Hal tersbeut dikatakan Staf Ahli Utama Pansus BLBI DPD RI, Hardjuno Wiwoho. Dia menyampaikan apresiasi pencapaian yang telah dikerjakan oleh Satgas BLBI. Namun, Satgas BLBI diminta hati-hati saat menyatakan nilai sitaan aset.
Pasalnya, kata Hardjuno, pengalaman dari skandal BLBI aset yang diberikan oleh para obligor ternyata adalah aset bodong alias nilainya jauh dari yang diklaimkan.
"Saya meminta Mahfud MD selaku Dewan Pengarah Satgas BLBI untuk hati-hati saat menyatakan nilai sitaan aset," ujar Hardjuno kepada wartawan, Rabu (7/6).

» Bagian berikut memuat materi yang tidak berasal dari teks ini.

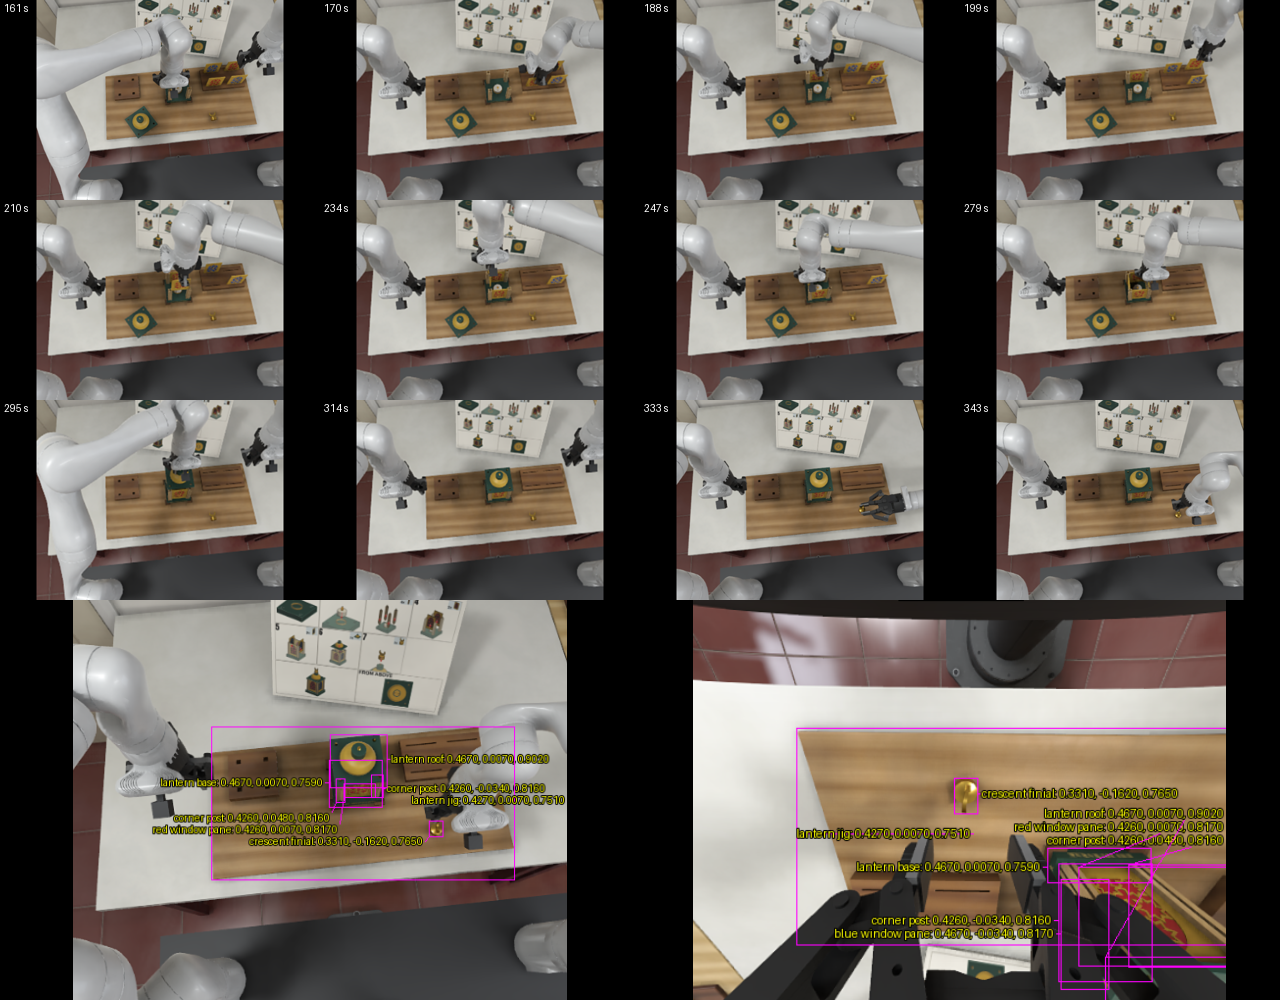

Hardjuno mengingatkan, negara saat itu memberi bantuan BLBI dalam bentuk tunai. Kemudian dibayar oleh para obligor dalam bentuk aset, yang ternyata saat aset tersebut dilelang oleh Badan Penyehatan Perbankan Nasional (BPPN) nilainya jauh dari yang diklaim oleh para obligor.
"Maka saya mengingatkan, kesalahan fatal BPPN itu bisa terulang lagi oleh Satgas BLBI ini. Mestinya aset tersebut dijual dulu, jadikan tunai, dan masukkan ke kas negara, baru nilainya jelas," terangnya.
"Dulu saat BPPN mengurus aset obligor, saat dijual nilai tunainya hanya 5 persen dari perkiraan. Fatal dan sangat merugikan rakyat itu," sambungnya.
Menurut Hardjuno klaim nilai aset oleh Satgas BLBI sebesar Rp 29,608 triliun tersebut sangat berbahaya, dan bisa berimplikasi hukum bagi Satgas BLBI jika nanti ketika dijual aset tersebut ternyata nilainya jauh di bawah yang diklaim.
“Kita tugasnya mengingatkan, dulu pejabat BPPN musti berurusan dengan hukum gara-gara klaim nilai aset itu. Bisa dianggap kongkalikong dengan obligor. Prof Mahfud sebaiknya lebih hati-hati lagi," pungkasnya.